No to primate brain research

Lifegate

https://www.lifegate.it/ricerca-cervello-primati-universita-di-brema

The Bremen health authority rejected the request for research on the brains of non-human primates, which could be a historic turning point.

Good news comes from Germany.In Bremen, the health authority has just rejected the request of the researcher Andreas Kreiter, of the University of Bremen, which aimed to continue his research on the brain of non-human primates.An important decision, motivated by the consideration that animal suffering does not justify the acquisition of new scientific knowledge, thus making the project ethically unacceptable.

Brain research rejected by University of Bremen

In the press release the health authority stated that:“After an attentive examination of the project:'Spatiotemporal dynamics of cognitive processes in the mammalian brain', combined with the consultation of the opinion of various experts, the suffering of macaques (gen. Macaca) cannot be justified by the expected benefits in terms of scientific knowledge".An evaluation that led to classify the suffering of primates as "serious"., in accordance with the European Directive on the protection of animals used for scientific purposes, that is, an experiment can only be authorized if the benefits outweigh the harm (animal suffering).

macaco libero
The hope is that this decision will have a decisive impact throughout Germany ©Konrads Bilderwerkstatt

A historic decision

The German organization Doctors against animal experiments (Daae) welcomed this decision as a turning point:“The decision of the Bremen authority to reject the request despite possible legal litigation is a historic decision that will have a great impact overall on the legal and scientific classification of cruel brain research on non-human primates,” he says Silke Strittmatter, biologist and scientific consultant of Daae.The organization immediately appealed to all other authorities to follow Bremen's example.In Germany, similar experiments on the brain of primates are also conducted in seven other institutions and therefore it is hoped that the Bremen decision will have a significant impact to change the situation across the nation, putting an end to these atrocities.
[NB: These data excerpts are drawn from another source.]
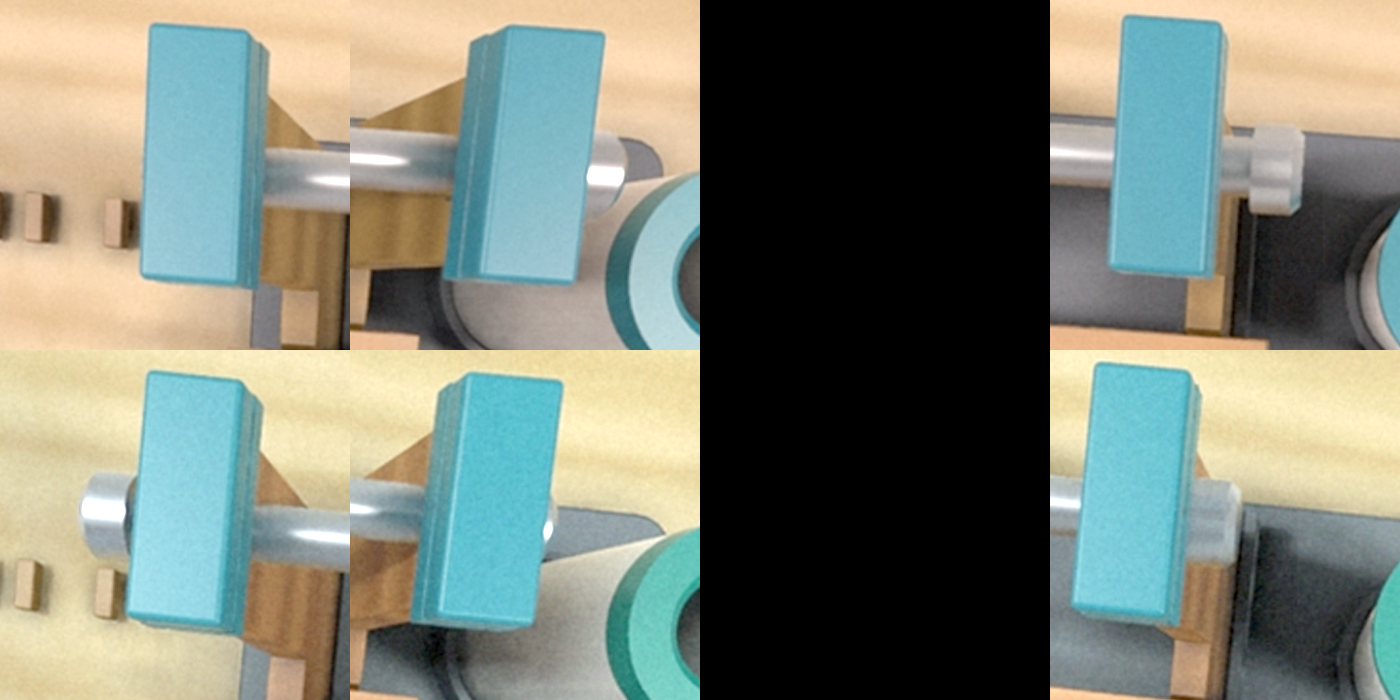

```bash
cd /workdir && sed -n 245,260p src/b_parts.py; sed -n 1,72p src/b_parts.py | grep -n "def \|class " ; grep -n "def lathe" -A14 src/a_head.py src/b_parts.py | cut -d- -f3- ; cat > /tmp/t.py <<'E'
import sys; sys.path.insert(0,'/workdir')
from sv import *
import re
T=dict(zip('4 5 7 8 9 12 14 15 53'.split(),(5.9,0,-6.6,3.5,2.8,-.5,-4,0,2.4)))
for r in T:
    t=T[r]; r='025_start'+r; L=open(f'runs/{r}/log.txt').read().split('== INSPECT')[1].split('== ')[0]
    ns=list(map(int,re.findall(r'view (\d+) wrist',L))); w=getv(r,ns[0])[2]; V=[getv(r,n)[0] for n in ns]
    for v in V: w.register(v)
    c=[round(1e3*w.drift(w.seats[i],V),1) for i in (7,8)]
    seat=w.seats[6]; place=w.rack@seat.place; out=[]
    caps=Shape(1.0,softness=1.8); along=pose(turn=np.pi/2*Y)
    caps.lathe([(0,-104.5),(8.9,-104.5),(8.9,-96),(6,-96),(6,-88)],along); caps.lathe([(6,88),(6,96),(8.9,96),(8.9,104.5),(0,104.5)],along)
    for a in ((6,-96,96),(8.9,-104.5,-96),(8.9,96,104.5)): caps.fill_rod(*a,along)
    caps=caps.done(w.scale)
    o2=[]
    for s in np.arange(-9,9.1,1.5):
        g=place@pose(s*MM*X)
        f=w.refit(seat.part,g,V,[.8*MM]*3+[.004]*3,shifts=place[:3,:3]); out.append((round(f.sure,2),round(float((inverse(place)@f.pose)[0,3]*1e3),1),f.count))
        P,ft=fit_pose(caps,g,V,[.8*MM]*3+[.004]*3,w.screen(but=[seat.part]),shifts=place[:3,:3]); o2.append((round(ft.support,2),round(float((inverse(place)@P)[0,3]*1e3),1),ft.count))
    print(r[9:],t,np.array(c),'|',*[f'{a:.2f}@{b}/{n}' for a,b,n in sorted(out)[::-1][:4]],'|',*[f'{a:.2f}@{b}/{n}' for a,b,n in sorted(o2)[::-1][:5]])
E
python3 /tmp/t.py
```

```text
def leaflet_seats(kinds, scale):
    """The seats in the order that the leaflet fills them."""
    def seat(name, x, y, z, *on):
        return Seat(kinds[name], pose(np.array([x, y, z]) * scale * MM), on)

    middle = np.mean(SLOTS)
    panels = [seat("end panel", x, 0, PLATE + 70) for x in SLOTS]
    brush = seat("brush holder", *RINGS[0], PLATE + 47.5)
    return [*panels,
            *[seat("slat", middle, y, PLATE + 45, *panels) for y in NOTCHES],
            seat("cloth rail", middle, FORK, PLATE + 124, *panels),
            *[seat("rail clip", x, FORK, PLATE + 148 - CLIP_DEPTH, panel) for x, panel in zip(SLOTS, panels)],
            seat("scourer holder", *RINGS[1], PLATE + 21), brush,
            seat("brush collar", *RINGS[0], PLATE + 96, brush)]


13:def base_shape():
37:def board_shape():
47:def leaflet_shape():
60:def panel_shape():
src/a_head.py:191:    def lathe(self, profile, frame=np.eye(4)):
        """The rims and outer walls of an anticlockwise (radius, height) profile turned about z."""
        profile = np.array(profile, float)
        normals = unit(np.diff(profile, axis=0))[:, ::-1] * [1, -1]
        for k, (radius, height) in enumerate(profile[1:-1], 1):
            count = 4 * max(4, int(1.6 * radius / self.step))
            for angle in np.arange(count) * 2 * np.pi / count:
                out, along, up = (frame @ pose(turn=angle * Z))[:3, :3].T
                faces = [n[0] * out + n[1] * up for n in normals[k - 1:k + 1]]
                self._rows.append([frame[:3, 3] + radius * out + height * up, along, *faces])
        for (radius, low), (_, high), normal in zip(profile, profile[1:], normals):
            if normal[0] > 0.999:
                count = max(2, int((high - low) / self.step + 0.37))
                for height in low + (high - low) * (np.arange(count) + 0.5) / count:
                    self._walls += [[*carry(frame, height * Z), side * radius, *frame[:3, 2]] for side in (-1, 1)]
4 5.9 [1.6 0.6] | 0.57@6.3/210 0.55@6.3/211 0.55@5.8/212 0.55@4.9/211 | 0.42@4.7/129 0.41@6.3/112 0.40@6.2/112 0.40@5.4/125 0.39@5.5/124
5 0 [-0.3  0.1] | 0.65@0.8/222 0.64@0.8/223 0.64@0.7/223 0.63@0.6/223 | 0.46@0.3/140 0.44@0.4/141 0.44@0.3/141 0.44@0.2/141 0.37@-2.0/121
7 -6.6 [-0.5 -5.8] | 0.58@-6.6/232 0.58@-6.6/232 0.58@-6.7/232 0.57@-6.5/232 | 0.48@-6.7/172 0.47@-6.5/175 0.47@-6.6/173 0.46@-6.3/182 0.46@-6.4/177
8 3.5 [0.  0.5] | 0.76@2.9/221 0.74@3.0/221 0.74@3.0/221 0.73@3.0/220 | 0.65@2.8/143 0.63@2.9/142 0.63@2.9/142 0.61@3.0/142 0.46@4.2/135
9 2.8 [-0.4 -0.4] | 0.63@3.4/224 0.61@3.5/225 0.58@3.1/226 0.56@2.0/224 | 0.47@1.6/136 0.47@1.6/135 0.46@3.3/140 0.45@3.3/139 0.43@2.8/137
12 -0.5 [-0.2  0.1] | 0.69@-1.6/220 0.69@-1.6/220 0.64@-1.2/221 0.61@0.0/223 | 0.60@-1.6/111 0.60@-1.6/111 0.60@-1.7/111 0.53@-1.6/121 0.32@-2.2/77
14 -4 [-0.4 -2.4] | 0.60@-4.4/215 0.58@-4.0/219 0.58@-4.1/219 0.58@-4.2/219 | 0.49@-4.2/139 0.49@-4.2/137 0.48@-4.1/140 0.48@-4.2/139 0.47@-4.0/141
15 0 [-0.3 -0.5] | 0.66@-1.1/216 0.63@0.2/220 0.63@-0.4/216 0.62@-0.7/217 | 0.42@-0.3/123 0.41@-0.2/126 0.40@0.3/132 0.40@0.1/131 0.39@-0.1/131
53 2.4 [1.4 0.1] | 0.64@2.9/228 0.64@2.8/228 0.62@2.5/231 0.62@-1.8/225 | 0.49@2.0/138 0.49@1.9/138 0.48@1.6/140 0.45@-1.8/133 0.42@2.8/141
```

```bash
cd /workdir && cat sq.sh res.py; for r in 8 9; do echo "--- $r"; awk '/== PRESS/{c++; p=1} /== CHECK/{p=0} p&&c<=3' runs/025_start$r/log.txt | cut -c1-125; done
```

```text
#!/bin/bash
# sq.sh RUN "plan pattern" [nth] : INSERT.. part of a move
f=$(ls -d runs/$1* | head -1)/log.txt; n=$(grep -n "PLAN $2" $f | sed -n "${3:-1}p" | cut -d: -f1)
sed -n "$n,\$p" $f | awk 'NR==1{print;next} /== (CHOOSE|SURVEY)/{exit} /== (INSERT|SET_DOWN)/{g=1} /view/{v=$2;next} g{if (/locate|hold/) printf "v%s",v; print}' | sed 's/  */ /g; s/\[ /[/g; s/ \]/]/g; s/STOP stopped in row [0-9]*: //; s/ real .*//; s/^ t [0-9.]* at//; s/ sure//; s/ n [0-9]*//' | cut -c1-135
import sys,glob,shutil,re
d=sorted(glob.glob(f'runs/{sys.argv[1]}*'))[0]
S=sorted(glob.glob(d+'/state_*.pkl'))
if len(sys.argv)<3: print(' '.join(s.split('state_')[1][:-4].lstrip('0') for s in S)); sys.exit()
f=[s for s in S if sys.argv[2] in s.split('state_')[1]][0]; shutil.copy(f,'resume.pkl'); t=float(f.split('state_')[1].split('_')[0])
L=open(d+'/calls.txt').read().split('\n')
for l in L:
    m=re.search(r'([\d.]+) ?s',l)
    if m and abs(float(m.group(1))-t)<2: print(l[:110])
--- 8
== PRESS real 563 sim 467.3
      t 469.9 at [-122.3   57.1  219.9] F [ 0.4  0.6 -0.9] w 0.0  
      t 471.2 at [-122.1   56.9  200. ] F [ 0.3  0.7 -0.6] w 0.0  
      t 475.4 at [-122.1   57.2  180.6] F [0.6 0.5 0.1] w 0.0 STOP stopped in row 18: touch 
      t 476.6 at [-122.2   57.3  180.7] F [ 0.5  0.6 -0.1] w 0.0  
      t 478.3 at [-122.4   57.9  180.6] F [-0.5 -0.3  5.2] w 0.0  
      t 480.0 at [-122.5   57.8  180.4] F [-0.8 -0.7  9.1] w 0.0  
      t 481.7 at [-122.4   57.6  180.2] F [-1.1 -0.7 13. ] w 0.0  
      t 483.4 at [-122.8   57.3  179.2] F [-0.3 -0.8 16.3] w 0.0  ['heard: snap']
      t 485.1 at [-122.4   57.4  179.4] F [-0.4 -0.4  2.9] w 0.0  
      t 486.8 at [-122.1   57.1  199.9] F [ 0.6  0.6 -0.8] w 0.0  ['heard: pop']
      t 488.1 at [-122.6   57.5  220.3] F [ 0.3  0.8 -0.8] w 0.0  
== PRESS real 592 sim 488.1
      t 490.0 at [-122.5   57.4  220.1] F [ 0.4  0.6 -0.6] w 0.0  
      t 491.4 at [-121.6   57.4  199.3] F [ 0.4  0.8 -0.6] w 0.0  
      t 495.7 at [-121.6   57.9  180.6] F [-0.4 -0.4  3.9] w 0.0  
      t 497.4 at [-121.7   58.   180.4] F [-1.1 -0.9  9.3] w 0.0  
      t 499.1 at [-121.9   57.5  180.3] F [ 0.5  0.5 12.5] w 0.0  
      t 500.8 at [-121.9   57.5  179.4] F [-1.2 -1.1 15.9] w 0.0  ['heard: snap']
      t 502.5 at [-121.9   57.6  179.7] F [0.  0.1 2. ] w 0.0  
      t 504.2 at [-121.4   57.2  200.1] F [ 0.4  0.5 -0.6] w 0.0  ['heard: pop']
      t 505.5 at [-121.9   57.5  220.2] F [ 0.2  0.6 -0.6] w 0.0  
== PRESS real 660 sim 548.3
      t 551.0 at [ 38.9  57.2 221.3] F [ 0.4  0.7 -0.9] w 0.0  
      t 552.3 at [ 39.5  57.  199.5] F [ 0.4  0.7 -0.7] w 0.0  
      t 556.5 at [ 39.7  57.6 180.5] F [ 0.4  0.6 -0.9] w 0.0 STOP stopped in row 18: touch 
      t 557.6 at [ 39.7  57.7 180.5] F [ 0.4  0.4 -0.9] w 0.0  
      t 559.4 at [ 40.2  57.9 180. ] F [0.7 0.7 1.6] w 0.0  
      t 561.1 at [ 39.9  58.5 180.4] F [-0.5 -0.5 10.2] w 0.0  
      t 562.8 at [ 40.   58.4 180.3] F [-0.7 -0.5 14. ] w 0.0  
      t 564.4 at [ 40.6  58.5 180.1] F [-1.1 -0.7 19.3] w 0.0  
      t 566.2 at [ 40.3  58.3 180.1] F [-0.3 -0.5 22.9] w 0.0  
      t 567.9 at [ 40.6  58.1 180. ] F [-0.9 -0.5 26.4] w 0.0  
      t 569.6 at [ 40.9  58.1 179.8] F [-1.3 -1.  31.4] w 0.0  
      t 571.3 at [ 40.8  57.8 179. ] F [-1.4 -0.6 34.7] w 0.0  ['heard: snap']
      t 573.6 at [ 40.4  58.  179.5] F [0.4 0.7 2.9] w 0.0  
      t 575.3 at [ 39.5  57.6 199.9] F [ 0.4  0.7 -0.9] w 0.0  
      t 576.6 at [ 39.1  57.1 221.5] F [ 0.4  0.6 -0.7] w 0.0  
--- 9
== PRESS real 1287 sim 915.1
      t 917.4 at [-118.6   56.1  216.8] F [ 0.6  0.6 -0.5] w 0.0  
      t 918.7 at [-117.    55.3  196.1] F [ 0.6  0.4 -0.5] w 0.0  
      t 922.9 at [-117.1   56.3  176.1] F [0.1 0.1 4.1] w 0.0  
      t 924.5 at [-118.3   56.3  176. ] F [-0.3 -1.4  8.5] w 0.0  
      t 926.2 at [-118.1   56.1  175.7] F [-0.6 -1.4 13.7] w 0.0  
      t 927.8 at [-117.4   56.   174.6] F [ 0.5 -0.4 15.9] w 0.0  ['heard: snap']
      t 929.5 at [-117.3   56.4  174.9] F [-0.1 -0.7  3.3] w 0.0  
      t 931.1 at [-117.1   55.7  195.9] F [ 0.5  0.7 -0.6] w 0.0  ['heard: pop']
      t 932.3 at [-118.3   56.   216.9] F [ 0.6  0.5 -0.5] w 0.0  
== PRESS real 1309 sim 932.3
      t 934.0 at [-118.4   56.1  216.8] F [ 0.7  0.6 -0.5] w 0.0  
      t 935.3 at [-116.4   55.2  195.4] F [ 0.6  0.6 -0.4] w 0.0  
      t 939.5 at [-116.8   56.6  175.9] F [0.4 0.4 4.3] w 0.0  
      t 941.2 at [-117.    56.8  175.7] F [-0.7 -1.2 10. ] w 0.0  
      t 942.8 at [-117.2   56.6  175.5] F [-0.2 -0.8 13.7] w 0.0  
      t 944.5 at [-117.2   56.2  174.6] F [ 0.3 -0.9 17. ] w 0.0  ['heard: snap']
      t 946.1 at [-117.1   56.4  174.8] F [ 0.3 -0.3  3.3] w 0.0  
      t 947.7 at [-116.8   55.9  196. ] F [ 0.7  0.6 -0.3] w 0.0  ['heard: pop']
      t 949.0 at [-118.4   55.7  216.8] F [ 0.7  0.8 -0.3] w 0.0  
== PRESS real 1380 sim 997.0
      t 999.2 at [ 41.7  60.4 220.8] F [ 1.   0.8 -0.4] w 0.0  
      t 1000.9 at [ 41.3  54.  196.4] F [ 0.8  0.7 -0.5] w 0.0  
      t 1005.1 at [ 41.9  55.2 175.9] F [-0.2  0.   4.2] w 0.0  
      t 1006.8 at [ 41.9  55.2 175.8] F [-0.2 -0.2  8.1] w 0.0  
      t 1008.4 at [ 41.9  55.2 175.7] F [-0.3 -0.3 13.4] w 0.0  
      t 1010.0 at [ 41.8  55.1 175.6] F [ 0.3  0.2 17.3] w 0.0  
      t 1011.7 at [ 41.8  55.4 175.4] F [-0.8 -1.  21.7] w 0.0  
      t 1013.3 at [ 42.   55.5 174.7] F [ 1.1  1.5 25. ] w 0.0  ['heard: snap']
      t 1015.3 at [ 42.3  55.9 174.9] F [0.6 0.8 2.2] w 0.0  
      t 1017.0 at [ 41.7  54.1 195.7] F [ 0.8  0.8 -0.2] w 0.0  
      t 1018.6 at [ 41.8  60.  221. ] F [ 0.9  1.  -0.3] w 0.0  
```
Animal welfare weighs less than scientific research

A similar request had already been rejected by the health authorities in the past, but the situation was overturned in court.In fact, the German Federal Administrative Court, after the complaints, changed the decision by establishing that the welfare of the animals outweighed the scientific importance and that the suffering was to be considered moderate and not severe.Daae made public later the case of the Jara monkey demonstrating how wrong this decision was:thanks to official internal documents, the true condition in which the monkeys were involved was revealed.The Jara monkey's injuries included holes in the skull bone and inflamed sutures in the brain - officially regarded as an "inevitable consequence".

Today, one of the main reasons that led to this decision was the suffering of the macaques. Finally defined as unacceptable, since non-human primates are intelligent animals and capable of understanding the reality of their lives, suffering from the situations in which they are involved.